El primer informe acerca de la aplicación de tintes vegetales a las células
bacterianas es el de Hoffam en 1869 en el carmín; luego en 1875 Heigert utilizó
diversos colorantes simples entre ellos el Azul de Metileno sintético para teñir
bacterias. En 1877 Robert Koch, publicó la suscripción de una revolucionaria obra
el avance de la microscopía de bacterias, ilustrándolos con las primeras
microfotografías; siendo el primero en realizar preparaciones con películas secas
al aire, coloreadas con azul de Metileno; luego Paul Ehrlich introdujo la fijación, de
esas películas secadas en alcohol.
Los resultados de las coloraciones en ese entonces eran insatisfactorios, con el
Azul de Metileno las bacterias aparecían como puntos más oscuros contra un
fondo azul y a menudo era difícil decidir cuál de los puntos oscuros era una
bacteria o un artefacto.

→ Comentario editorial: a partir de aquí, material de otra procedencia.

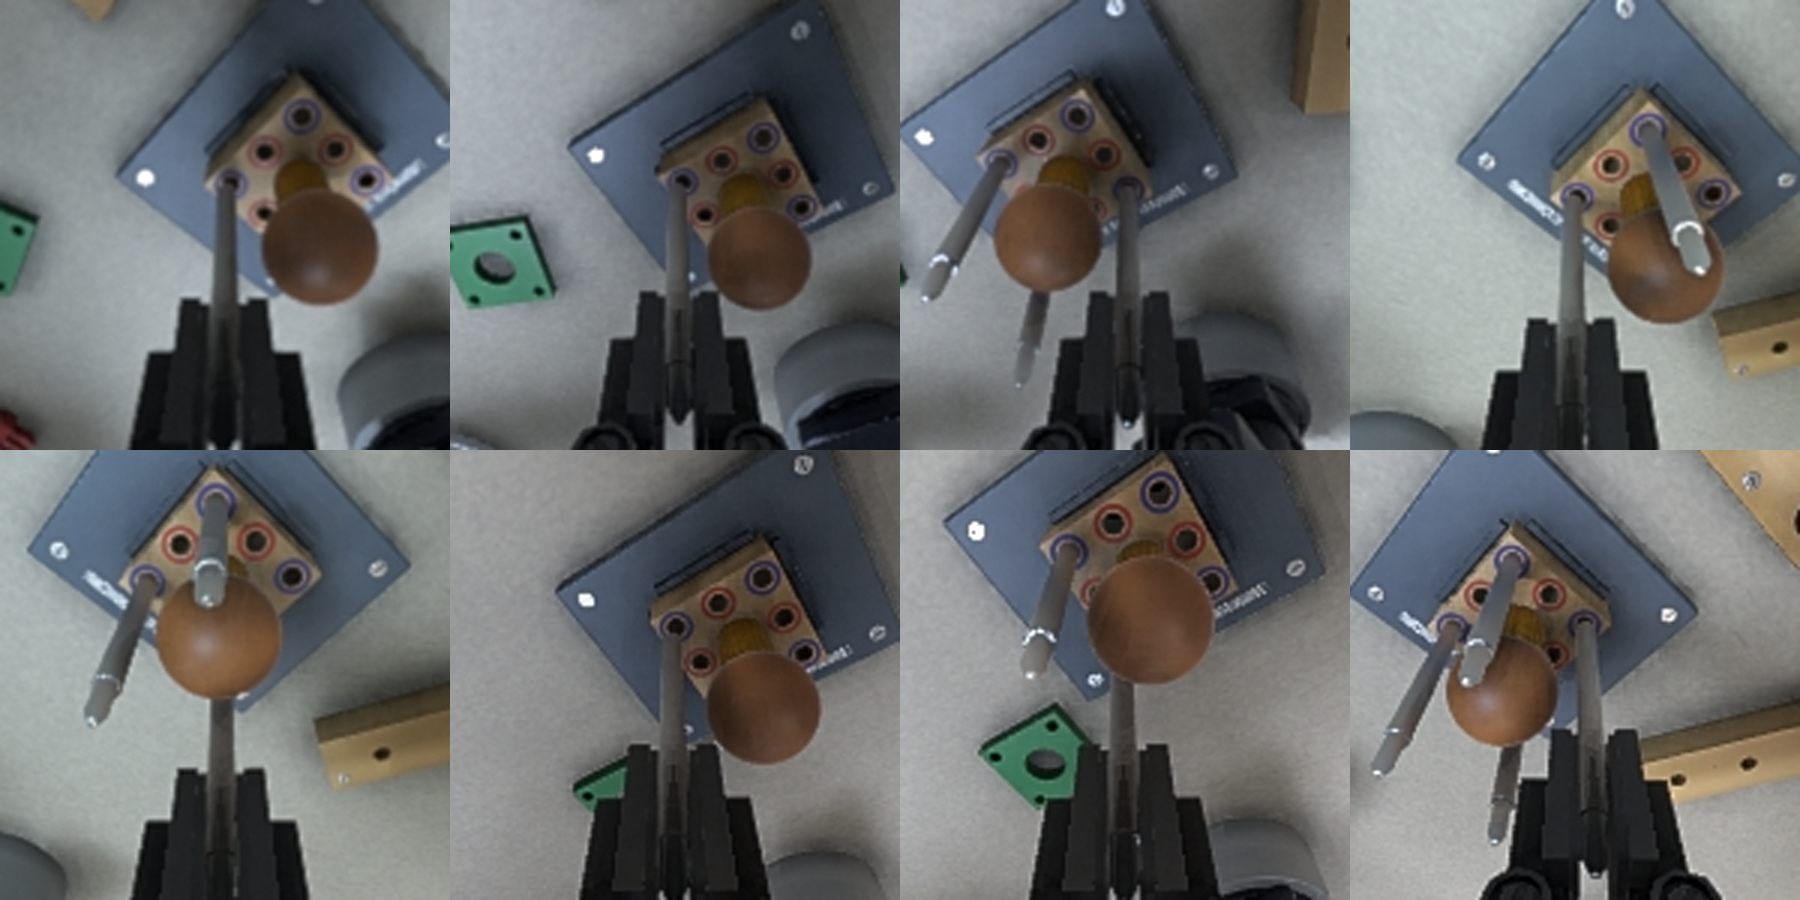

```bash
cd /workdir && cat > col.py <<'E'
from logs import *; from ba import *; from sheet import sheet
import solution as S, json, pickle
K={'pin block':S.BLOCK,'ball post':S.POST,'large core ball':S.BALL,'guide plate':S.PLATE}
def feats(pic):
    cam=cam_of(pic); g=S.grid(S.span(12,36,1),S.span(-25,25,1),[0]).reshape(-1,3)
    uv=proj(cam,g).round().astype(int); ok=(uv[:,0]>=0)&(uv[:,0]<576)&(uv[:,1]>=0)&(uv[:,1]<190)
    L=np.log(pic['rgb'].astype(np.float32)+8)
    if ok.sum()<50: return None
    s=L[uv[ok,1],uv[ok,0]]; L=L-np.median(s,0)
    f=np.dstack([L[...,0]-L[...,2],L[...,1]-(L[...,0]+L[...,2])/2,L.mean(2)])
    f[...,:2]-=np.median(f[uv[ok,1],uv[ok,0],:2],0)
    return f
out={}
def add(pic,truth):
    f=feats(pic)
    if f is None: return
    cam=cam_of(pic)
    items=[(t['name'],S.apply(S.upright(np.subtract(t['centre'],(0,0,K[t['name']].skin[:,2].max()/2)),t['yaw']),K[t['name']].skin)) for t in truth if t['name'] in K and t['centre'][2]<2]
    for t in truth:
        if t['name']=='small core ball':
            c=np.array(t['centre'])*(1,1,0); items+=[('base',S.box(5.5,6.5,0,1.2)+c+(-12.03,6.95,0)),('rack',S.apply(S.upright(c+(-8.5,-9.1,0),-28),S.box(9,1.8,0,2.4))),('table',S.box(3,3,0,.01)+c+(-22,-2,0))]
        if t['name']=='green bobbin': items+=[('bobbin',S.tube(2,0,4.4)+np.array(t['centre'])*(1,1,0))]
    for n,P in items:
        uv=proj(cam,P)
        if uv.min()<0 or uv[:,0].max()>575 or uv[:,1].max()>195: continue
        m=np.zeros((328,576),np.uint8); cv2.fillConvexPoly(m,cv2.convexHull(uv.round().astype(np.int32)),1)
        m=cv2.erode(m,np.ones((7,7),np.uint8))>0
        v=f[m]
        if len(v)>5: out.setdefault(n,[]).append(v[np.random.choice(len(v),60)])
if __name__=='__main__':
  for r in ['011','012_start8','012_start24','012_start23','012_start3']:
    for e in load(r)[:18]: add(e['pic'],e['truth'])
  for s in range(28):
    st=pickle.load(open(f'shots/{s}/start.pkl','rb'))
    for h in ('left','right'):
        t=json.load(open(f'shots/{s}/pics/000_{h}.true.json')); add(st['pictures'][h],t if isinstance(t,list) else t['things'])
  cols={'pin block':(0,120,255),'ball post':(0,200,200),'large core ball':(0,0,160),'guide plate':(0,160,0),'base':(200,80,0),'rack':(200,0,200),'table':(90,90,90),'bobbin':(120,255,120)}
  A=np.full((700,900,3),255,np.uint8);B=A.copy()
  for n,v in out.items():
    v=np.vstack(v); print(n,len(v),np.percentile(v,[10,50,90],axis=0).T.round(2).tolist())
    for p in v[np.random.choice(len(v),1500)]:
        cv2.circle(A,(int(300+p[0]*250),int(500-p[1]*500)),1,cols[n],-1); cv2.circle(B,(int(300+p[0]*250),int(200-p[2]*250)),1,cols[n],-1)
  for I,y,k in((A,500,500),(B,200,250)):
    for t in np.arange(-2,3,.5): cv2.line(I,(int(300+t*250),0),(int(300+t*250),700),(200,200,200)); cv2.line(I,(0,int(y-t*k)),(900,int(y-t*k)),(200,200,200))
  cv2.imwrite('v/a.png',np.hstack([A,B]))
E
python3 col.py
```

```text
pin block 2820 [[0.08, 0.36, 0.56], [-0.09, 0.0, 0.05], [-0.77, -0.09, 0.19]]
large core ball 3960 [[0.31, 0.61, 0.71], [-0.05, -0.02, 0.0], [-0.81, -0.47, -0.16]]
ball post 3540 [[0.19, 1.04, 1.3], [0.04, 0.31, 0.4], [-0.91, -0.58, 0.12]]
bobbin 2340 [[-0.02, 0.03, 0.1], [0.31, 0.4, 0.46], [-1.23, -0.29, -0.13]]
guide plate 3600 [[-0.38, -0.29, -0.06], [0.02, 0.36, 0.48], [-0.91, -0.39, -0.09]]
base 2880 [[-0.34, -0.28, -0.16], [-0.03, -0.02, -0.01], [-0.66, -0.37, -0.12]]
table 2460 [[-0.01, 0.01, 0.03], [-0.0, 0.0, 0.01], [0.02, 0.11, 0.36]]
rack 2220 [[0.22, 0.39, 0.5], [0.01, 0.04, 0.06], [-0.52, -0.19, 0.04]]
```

El primer intento para resolver el problema fue de colorear
las secciones después de la tinción. En 1884 el problema finalmente fue resuelto
por el Dinamarqués Hans Christian Gram, que introdujo la técnica de recuento por
tinción después de la coloración. En los años inmediatos a la publicación de su
método, se hizo evidente que esta técnica era de gran utilidad como medio para
dividir las bacterias en dos clases de acuerdo a su comportamiento cuando se
aplicaba un agente decolorante. Los que retenían el Violeta fueron clasificados
como microorganismos Gram positivos y los que se decoloraban y retenían el
color rojizo, como microorganismos Gram negativos.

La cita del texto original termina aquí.